Look at the output of the previous query. That fourth column probably has a nightmare name like potential_revenue or, even worse, something generated by the database like ?column?. This is where aliases come in. You use the AS keyword to give a column (or a table) a temporary name for the duration of the result set. It doesn’t change the underlying table; it just makes the output readable.

SELECT
    first_name || ' ' || last_name AS full_name, -- PostgreSQL string concat
    title,
    hire_date,
    EXTRACT(YEAR FROM AGE(hire_date)) AS years_with_company -- More PG magic
FROM employees;

The AS keyword is actually optional in most SQL dialects. You could just write full_name, but including it is a best practice. It makes your intent crystal clear and separates the expression from the alias, which is critical when the expression is complex. Omitting AS is like removing the Oxford comma—it might work most of the time, but eventually it will cause a confusing disaster.
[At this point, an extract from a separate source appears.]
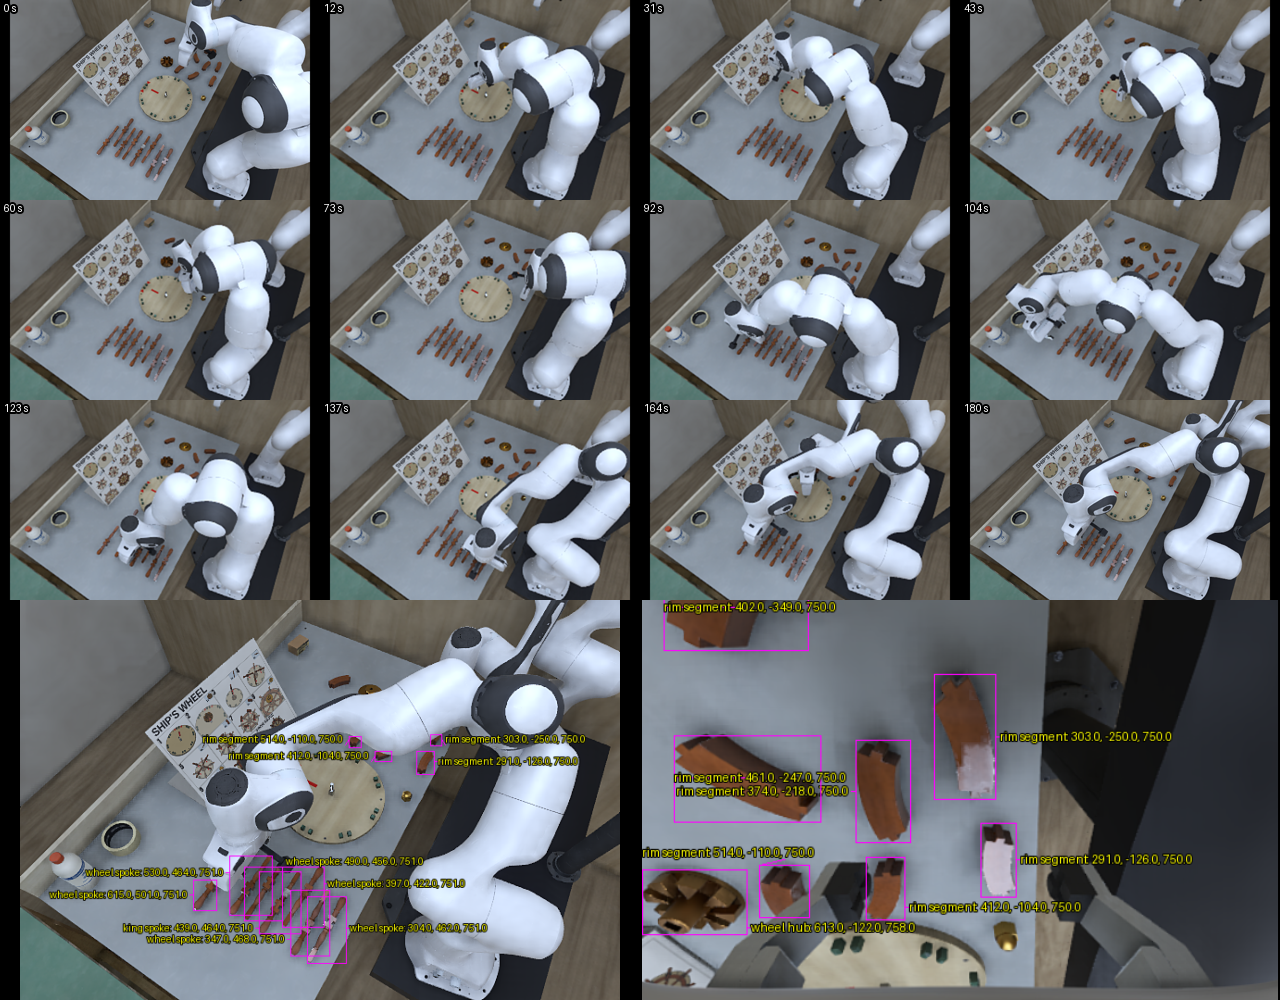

The Subtle Pitfalls of Aliases

Here’s the first major “gotcha”: you cannot use a column alias in the WHERE clause. The order of execution in a SQL query is weird. The database needs to figure out which rows to get (FROM + WHERE) before it figures out what to call those rows and how to calculate your fancy expressions (SELECT). So this will fail spectacularly:

SELECT
    unit_price * quantity AS total_cost
FROM order_details
WHERE total_cost > 100; -- NOPE. The database has no idea what 'total_cost' is here.

You have to repeat the expression in the WHERE clause:

SELECT
    unit_price * quantity AS total_cost
FROM order_details
WHERE unit_price * quantity > 100; -- This is the correct, albeit annoying, way.

Some databases, like MySQL, might let you get away with this sin in a GROUP BY due to their… let’s call it “flexible” interpretation of the standard, but don’t rely on it. Be explicit. Be safe.

DISTINCT: The Great Deduplicator

Sometimes you just want to know the unique values. DISTINCT is your tool for this. Plop it right after SELECT and it will remove duplicate rows from your entire result set.

-- How many different countries are our customers in?
SELECT DISTINCT country
FROM customers
ORDER BY country;

Crucially, DISTINCT operates on the entire row, not just the first column. It checks the combination of all selected columns for uniqueness.

-- Gets unique combinations of city and country
SELECT DISTINCT city, country
FROM customers;

A word of caution: DISTINCT is often used as a band-aid for a poorly written join that creates duplicates. If you find yourself slapping DISTINCT on a query “just to be safe,” stop and figure out why you’re getting duplicates in the first place. You’re likely masking a deeper problem in your logic. Also, it’s a relatively expensive operation; the database has to sort and compare every single result row. Use it, but use it intentionally.